France : quatre nouveaux pays "sûrs", une nouvelle attaque contre le droit d'asile

Entretien dans les bureaux de l’OFPRA à Fontenay-sous-Bois (c)OFPRA
Entretien dans les bureaux de l’OFPRA à Fontenay-sous-Bois (c)OFPRA

[01/12/2011]

Ce vendredi 2 décembre 2011, le Conseil d’administration de l’OFPRA doit décider de modifier ou non la liste des pays dits d’origine "sûrs", quelques jours seulement après une intervention du Ministre de l’Intérieur annonçant un train de réforme pour réduire le nombre de demandeurs d’asile en France.

Le 25 novembre 2011, le Ministre de l’Intérieur a déclaré que l’Arménie, le Bangladesh, la Moldavie et le Monténégro devaient être considérés comme des pays d’origine "sûrs".

Amnesty International France (AIF) a été informée que le Conseil d’administration de l’OFPRA sera appelé à se prononcer sur une extension de la liste des pays d’origine "sûrs" ce vendredi 2 décembre 2011.

Depuis 2003, date de son introduction dans la législation française, AIF, opposée au concept de pays d’origine « sûrs», demande qu’il soit retiré de la législation.
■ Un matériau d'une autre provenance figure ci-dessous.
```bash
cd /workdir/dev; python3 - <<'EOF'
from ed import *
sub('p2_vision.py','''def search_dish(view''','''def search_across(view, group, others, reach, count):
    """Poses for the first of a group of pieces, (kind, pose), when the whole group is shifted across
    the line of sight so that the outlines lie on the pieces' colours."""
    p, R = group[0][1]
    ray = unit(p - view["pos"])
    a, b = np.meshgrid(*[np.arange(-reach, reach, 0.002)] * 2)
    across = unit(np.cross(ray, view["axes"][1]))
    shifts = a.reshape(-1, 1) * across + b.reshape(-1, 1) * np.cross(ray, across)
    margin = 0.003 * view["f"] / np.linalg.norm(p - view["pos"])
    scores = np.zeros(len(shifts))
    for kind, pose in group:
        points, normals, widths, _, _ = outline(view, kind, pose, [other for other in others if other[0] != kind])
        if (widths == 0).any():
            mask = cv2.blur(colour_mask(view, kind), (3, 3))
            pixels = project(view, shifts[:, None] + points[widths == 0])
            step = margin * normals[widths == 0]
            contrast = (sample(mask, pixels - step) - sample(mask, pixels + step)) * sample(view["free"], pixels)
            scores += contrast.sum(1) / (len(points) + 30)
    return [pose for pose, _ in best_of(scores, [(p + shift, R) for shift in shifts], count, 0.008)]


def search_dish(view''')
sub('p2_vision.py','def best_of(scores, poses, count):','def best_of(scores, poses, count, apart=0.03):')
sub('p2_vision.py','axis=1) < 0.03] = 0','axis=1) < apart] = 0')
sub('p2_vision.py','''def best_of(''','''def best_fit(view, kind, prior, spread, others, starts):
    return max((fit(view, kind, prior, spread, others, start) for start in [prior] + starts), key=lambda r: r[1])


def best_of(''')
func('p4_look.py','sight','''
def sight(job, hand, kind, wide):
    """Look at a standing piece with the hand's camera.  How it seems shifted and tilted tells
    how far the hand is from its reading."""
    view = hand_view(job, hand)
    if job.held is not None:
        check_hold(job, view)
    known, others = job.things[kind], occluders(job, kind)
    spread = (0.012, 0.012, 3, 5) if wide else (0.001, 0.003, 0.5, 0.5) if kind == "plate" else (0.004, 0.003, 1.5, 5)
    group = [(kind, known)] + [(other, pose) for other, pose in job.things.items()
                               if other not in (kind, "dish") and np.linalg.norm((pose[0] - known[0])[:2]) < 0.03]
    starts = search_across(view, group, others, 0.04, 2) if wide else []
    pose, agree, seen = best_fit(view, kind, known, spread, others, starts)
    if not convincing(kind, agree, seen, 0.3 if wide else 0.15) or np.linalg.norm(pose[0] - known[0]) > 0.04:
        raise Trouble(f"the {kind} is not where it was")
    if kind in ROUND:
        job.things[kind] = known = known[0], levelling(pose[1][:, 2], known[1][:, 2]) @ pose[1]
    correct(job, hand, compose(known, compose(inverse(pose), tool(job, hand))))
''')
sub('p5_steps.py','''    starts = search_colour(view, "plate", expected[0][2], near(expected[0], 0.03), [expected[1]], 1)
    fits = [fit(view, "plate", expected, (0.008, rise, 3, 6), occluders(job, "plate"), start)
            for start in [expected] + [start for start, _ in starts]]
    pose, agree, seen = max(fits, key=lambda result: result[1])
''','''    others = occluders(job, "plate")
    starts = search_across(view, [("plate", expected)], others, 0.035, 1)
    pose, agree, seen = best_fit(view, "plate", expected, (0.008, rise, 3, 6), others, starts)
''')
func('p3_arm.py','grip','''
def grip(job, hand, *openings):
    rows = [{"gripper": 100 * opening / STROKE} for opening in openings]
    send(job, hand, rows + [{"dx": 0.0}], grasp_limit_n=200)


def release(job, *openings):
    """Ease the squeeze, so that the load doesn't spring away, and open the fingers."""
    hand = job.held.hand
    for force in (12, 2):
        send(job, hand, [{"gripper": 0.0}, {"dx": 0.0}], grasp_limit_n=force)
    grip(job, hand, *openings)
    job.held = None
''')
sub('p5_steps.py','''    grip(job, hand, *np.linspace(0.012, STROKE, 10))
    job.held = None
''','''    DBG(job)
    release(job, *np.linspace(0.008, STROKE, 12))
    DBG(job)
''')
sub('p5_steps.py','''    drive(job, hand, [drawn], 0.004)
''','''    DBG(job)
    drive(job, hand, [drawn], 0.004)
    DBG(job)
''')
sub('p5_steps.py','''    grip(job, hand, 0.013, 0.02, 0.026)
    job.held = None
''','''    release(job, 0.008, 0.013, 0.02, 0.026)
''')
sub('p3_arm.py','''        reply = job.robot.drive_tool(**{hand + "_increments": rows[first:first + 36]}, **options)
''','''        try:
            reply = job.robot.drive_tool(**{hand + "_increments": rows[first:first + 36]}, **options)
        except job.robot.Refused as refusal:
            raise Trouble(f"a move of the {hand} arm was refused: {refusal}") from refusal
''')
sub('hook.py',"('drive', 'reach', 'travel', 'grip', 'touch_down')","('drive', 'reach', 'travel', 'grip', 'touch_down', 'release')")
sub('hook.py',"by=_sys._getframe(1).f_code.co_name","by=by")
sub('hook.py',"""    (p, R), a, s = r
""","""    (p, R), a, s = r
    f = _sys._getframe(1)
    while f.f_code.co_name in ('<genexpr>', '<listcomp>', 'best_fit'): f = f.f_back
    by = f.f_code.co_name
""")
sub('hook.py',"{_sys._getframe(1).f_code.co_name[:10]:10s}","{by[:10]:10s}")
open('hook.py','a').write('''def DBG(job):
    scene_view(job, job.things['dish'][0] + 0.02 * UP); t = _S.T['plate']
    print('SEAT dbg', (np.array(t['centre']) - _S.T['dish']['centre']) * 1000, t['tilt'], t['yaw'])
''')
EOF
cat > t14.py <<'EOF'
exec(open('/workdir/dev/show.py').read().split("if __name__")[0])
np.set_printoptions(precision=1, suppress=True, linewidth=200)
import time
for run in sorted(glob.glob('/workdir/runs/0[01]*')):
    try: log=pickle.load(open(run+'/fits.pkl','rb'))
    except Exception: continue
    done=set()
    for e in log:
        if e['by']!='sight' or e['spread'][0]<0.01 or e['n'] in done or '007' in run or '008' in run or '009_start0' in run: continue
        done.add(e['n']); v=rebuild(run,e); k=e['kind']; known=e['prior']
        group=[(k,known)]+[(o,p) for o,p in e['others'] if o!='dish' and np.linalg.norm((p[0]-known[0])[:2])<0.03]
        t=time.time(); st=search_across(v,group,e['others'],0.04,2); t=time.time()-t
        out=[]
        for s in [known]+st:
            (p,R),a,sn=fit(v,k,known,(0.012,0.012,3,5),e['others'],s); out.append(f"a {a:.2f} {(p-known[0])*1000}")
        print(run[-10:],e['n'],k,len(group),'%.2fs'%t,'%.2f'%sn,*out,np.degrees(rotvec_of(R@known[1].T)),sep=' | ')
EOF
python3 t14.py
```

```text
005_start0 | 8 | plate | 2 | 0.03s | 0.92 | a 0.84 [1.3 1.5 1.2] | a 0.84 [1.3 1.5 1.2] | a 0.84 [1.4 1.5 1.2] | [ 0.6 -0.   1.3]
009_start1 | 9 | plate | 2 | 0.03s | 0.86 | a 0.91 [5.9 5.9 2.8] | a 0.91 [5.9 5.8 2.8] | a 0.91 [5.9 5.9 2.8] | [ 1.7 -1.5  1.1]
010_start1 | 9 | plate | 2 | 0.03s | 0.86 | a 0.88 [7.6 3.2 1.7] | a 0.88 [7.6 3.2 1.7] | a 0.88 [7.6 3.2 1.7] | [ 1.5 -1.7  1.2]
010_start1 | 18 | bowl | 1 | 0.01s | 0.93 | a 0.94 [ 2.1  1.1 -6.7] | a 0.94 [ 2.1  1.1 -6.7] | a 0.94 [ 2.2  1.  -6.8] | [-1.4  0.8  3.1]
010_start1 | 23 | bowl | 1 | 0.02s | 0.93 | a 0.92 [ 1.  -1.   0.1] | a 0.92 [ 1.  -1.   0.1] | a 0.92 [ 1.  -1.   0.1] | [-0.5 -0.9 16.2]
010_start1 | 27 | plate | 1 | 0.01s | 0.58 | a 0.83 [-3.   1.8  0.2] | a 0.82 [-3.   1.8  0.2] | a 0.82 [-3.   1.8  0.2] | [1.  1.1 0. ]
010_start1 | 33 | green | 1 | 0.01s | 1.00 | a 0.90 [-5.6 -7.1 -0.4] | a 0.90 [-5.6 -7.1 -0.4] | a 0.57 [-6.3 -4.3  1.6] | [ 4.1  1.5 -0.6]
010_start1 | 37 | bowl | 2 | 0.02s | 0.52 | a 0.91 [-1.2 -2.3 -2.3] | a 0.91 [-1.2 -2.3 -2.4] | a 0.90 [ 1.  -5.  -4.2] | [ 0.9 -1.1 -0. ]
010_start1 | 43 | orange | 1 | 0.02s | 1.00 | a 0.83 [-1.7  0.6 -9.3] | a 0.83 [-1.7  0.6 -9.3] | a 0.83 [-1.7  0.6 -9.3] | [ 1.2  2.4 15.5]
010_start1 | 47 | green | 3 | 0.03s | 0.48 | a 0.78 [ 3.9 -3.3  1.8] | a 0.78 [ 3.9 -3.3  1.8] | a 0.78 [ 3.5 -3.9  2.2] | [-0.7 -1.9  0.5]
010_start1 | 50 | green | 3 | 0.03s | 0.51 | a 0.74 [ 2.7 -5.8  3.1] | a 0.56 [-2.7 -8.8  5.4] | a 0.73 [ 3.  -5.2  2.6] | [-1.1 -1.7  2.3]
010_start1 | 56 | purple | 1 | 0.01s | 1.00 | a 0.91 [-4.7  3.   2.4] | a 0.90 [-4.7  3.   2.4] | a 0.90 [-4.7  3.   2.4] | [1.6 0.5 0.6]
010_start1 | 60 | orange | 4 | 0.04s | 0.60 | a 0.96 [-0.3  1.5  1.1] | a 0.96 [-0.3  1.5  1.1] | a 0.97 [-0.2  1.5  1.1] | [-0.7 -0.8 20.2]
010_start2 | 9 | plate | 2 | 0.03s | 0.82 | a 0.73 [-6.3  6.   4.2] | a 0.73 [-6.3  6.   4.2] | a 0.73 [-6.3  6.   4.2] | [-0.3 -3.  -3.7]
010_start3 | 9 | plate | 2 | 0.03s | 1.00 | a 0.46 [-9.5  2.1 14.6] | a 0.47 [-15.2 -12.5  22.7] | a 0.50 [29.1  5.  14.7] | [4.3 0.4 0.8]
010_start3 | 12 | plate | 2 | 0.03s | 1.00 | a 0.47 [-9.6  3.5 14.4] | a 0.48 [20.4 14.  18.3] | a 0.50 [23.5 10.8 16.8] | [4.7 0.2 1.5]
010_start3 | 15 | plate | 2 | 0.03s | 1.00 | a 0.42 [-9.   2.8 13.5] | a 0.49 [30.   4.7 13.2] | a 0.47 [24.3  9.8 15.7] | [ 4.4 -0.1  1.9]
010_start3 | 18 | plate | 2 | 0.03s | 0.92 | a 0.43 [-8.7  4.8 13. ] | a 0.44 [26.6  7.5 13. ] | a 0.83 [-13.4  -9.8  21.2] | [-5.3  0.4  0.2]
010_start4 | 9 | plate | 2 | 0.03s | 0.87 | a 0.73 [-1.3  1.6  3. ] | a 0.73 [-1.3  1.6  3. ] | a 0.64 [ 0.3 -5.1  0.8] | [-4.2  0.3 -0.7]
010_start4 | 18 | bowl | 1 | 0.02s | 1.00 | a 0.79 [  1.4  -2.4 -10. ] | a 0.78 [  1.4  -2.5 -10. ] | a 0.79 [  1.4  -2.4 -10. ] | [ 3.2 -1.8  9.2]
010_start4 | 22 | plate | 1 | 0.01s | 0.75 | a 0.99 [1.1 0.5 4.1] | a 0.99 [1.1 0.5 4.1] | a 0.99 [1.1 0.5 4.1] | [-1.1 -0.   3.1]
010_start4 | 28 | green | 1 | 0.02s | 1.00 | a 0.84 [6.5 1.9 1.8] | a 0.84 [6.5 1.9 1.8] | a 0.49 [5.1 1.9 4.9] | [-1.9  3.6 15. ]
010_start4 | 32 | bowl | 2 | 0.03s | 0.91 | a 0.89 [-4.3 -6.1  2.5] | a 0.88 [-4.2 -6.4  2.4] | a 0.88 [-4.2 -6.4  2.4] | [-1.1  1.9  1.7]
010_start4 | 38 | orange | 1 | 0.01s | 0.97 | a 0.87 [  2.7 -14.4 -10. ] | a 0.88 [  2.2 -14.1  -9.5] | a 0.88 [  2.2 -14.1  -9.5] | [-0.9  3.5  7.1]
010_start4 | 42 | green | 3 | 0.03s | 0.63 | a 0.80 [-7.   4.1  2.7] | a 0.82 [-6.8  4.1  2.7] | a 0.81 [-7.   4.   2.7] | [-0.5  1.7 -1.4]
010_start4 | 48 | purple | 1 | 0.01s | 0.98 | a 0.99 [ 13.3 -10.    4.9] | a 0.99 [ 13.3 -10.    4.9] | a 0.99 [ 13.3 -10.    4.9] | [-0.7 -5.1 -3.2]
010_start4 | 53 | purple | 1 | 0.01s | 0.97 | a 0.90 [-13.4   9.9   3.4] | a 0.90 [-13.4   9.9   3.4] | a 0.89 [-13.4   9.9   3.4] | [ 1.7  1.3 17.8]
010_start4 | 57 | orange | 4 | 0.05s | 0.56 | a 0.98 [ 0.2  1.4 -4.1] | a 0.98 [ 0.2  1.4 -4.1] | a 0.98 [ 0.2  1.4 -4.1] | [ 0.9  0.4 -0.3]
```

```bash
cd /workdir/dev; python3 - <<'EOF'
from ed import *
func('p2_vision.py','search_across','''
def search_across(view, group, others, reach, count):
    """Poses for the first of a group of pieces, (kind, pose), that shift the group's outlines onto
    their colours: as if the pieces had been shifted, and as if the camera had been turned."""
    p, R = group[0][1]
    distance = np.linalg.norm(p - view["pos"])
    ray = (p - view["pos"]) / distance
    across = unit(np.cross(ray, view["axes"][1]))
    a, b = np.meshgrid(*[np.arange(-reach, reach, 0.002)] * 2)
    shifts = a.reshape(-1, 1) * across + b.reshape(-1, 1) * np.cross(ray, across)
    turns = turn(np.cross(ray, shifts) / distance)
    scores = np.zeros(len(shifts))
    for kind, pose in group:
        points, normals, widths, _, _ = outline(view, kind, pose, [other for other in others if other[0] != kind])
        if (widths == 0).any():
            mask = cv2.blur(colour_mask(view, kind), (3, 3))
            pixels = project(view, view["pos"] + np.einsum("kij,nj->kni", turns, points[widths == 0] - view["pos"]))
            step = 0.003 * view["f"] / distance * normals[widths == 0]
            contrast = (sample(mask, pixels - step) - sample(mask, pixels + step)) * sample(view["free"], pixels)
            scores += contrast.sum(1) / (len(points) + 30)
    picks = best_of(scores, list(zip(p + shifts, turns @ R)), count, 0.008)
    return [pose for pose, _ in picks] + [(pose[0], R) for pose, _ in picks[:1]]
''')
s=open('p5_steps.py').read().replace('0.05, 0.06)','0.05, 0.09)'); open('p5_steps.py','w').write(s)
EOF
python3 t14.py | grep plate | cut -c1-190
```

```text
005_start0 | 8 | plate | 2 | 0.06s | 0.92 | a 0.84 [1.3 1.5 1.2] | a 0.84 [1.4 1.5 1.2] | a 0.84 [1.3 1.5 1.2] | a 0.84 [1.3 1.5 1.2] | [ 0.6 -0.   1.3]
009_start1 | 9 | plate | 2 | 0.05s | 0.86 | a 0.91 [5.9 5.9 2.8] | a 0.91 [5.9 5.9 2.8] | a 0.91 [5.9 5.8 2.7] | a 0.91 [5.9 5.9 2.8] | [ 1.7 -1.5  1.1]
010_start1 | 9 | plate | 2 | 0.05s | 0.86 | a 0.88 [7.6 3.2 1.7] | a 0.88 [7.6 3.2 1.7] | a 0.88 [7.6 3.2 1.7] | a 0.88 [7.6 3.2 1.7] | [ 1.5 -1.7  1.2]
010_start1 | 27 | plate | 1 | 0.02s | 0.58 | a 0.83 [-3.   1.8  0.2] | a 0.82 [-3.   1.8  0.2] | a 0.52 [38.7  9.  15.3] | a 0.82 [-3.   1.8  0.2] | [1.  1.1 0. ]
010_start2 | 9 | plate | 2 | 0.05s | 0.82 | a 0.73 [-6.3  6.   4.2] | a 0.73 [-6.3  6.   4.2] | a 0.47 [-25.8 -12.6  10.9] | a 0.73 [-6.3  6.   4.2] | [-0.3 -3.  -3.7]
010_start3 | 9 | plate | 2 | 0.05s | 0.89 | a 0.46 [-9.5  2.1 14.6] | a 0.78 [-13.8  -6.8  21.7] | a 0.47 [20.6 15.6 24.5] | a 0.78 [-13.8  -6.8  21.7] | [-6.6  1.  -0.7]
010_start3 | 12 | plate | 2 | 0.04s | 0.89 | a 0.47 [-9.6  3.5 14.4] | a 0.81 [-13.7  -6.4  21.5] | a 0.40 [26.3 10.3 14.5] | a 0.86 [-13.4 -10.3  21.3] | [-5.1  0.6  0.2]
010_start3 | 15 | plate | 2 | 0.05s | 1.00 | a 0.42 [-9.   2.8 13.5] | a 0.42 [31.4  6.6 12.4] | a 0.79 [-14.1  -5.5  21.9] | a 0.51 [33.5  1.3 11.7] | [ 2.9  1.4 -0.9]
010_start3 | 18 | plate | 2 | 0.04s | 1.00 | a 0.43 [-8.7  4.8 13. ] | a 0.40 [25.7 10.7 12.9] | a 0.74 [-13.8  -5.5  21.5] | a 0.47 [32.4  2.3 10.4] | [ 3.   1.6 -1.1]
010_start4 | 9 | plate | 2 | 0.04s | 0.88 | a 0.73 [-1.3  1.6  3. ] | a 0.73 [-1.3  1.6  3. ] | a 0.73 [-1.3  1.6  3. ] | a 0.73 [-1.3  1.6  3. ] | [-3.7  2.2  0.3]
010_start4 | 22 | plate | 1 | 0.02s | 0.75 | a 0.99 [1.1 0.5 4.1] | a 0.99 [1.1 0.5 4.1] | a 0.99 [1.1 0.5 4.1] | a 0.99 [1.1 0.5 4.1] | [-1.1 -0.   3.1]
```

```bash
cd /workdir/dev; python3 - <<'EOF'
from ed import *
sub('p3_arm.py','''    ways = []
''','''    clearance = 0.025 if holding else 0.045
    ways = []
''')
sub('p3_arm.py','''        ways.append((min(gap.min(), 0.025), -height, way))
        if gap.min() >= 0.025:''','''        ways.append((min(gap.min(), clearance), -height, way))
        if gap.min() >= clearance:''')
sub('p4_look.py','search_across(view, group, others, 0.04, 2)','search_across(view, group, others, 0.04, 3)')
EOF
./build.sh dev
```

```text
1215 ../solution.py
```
En effet, cette notion est contraire à l’article 3 de la convention de 1951 relative au statut des réfugiés, ratifiée par la France qui prohibe la discrimination sur la base de la nationalité.

Or, le concept de pays d’origine "sûrs" permet justement d’examiner des demandes d’asile selon des procédures différentes sur la seule base de la nationalité des demandeurs.

 

La classification d’un pays comme "sûr" a de graves conséquences pour les demandeurs d’asile qui sont concernés.

  • ils sont contraintes de rédiger leur demande d’asile en 15 jours au lieu de 21, en français et sans assistance ;
  • leur demande d’asile est examinée en 15 jours au lieu de 145 en moyenne,
  • en cas de rejet de leur demande d’asile, ils peuvent être renvoyés à tout moment dans leur pays même s’ils ont fait appel de cette décision devant la Cour nationale du droit d’asile,
  • pendant cette courte procédure, ils ne peuvent pas bénéficier d’un d’hébergement et peuvent difficilement avoir accès aux soins.

Pour AIF, l’ajout ou le retrait d’un ou de plusieurs pays à cette liste ne peut être dicté par des considérations étrangères au souci de protection des réfugiés.

Le droit d’asile ne doit en aucun cas  dépendre d’objectifs de contrôle des migrations comme cela semble être le cas compte tenu des déclarations récentes de Monsieur Guéant, ministre de l’Intérieur, au sujet de demandeurs d’asile qu’il considère pour un grand nombre d’entre eux comme des "migrants économiques"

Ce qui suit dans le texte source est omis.